Ending problem #2, the one everyone seems to be talking about. For me, the comic's strongest moment was the ending. It came out of nowhere and gave no pat solution, but it seemed the best ending for the melancholy that came before it. And it seems a stroke of genius that Snyder made the film ending not come out of nowhere and be even more of a betrayal than the original's. Yet, logicially, there are flaws in making Dr. Manhattan's power the villain. Dr. Manhattan worked for the US-- wouldn't the world blame the US for the bombings? And Dr. Manhattan is known quantity, unlike the mysterious alien of the original. That's less time to waste researching and more time to get back to fighting one another with human weapons. I find it hard to accept the ending in the film because Veidt's plan is meant to be the final solution. The change makes it seem a little more temporary.

I also have to congratulate the film on its improvement of Laurie as a character. Though her actress was not the film's strongest (Superhero films, take note, your actress' always suck. It is not enough that they are hot, there's acting involved too.), film-Laurie becomes less of a confused, constantly crying woman-child to a still-confused but more willing to do something about it superheroine. I'm also pleased that the male/female nudity balance was about equal; if anything there was more male than female nudity. I was pleasantly surprised with the treatment of the female characters in "300" and Snyder seems to continue on that path for "Watchmen."
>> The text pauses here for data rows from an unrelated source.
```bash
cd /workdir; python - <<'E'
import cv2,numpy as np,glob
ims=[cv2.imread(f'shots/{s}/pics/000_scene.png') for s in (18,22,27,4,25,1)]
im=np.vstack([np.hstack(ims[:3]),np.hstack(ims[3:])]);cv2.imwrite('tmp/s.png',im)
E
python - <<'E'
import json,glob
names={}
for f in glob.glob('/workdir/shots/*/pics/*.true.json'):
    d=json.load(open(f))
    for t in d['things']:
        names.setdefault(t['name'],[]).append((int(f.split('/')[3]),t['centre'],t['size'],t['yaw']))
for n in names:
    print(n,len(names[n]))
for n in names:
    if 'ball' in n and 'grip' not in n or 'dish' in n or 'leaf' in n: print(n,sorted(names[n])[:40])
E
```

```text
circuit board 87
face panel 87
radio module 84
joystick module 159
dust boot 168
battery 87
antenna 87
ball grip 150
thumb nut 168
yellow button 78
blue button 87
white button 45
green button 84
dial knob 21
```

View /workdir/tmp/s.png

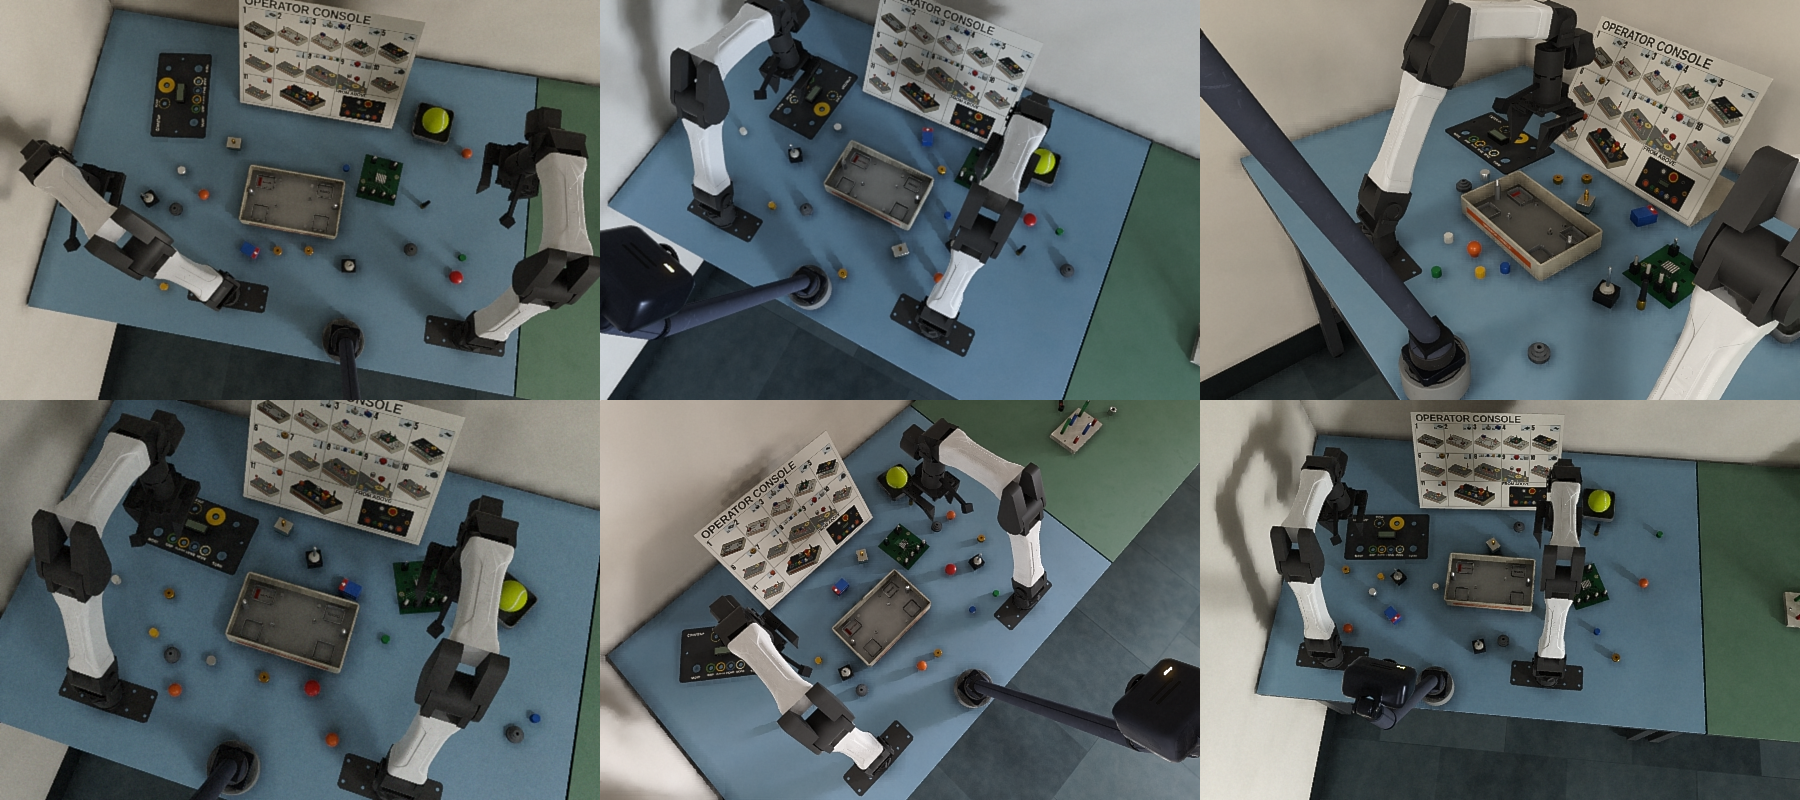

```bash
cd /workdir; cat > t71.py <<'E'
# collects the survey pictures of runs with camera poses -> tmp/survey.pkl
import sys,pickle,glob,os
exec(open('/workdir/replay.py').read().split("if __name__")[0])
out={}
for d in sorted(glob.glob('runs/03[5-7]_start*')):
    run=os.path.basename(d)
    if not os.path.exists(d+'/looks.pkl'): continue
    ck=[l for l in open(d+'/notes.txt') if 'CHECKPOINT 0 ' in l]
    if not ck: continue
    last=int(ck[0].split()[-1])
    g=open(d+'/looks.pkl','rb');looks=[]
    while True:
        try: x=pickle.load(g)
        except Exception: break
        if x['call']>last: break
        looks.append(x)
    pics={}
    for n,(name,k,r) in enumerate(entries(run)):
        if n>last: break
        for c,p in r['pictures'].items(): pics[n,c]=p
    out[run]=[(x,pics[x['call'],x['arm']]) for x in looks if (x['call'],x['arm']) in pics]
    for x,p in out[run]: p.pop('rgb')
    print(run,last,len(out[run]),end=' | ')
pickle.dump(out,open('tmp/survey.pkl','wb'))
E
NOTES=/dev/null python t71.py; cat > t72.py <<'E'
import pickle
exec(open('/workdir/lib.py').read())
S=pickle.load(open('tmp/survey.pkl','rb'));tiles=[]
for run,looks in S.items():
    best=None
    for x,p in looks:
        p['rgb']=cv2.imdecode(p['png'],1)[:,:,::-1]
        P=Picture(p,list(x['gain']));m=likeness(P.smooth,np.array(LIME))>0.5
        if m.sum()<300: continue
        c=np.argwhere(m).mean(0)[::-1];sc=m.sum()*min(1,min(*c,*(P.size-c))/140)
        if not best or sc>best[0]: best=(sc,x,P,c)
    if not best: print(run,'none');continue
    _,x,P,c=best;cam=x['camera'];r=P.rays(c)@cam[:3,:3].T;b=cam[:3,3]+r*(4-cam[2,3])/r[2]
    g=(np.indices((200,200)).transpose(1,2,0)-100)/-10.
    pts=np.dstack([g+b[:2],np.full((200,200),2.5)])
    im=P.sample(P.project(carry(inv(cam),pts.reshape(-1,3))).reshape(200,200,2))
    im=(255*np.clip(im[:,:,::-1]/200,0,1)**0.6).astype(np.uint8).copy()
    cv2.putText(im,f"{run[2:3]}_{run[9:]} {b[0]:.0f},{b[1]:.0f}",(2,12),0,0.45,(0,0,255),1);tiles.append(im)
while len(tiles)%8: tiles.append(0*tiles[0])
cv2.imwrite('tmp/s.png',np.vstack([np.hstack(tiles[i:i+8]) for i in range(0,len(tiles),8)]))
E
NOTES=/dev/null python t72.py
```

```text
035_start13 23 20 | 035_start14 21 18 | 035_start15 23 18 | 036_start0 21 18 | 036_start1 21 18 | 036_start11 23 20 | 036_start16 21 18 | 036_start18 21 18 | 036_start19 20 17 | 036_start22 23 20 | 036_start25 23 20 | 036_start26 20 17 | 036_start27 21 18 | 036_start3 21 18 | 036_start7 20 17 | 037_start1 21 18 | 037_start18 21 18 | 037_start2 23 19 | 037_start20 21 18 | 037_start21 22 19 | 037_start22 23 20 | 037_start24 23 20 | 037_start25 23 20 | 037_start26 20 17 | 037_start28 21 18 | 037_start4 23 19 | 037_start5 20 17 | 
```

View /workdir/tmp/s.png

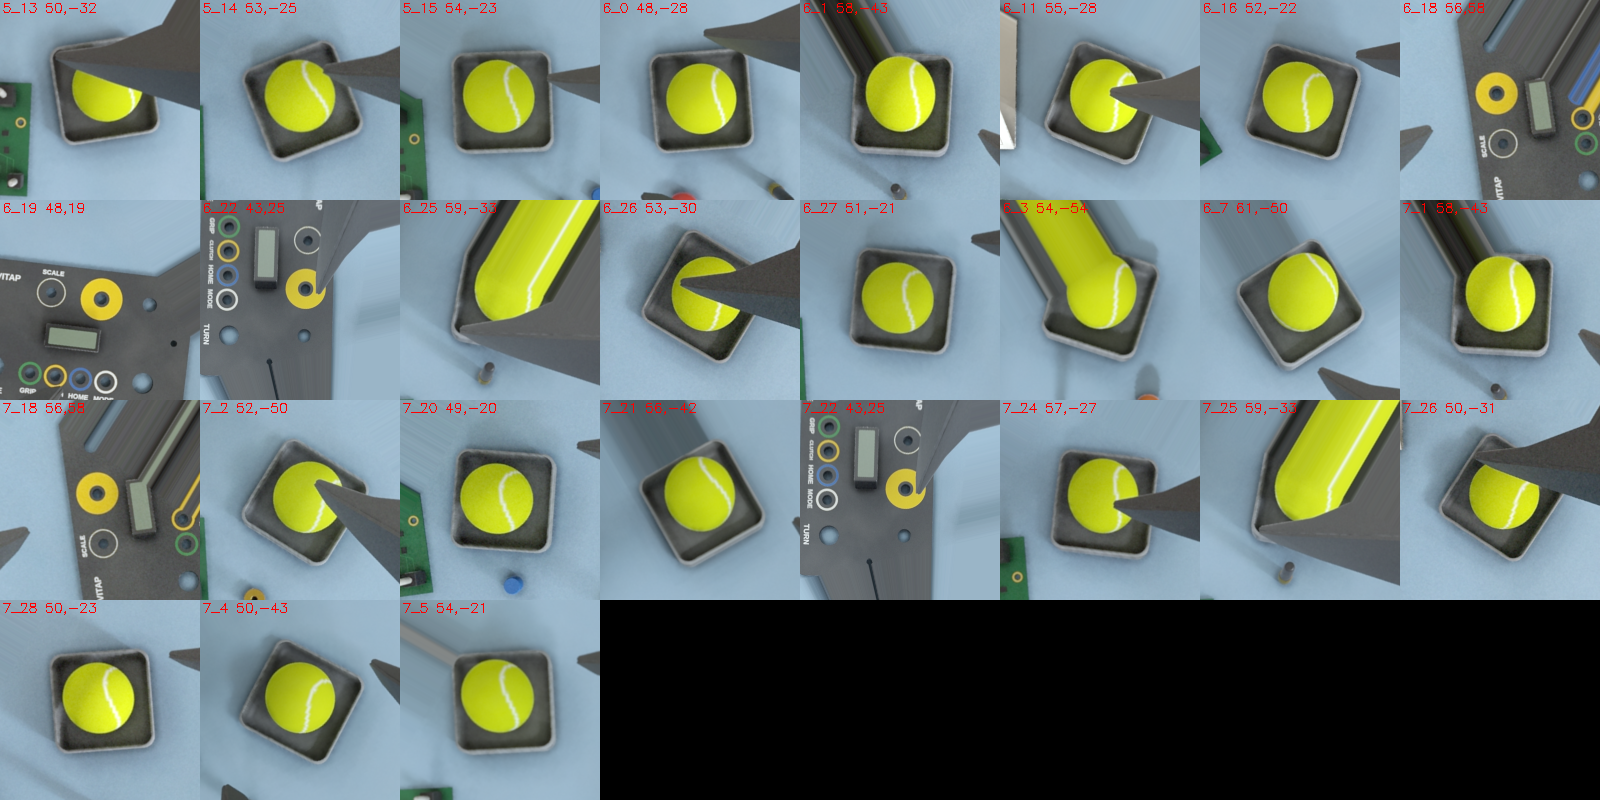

But the most compelling reason I can give in praise of the film is that it takes the graphic novel's overarching vision of recent American history and amplifies it on film. If an alien ever does land in New York City, "Watchmen" might be the best film to explain this strange land mass to him.

Addendum: Listening to the AV Club's commentary, I remember something I neglected previously. I think the overarching feeling of paranoia and the connections to modern day issue's such as terrorism, links I felt strongly in the comic, disappeared almost entirely on screen. Although everyone spoke of nuclear annihilation, few moments captured the terror of a world brinking towards collapse and I have to imagine that the lack of the people on the street, captured in a storyline that was filmed but will be released separately on DVD, was a main cause. "The Dark Knight" was much stronger on the overarching sense of terror front, I will give it that.

Grade: A-
The Reader
In the 90s, prestige pictures seemed to be (1) historical and (2) boring as hell. "The Reader," not quite as dull as film's like "The English Patient," still seems to fit in that category. It seems as though only Kate Winslet's acting keeps it from that group entirely.

The film deals with a complicated matter in a complicated way and the choices of its protagonists are really the only things that will stick with the audience. Although it doesn't attempt to exploit the horrors of the holocaust like other films have, the whole film feels a little staid and might have been more powerful for it. Winslet's final moments in the film also seem telegraphed and therefore not as shocking. And though they hardly ever work, I would have liked a closing monologue from Winslet's character to make her a bit less distant.

Ralph Fiennes' relationship with his daughter might also have been more poignant and I wonder if there was material from those moments and the scenes with his law school teacher that were cut-- both seemed to be asking the audience to empathize more with these little-seen characters than was possible.

Overall, this film was a marked improvement from "Benjamin Button" but I still hold that "The Visitor" was the year's best prestige pic.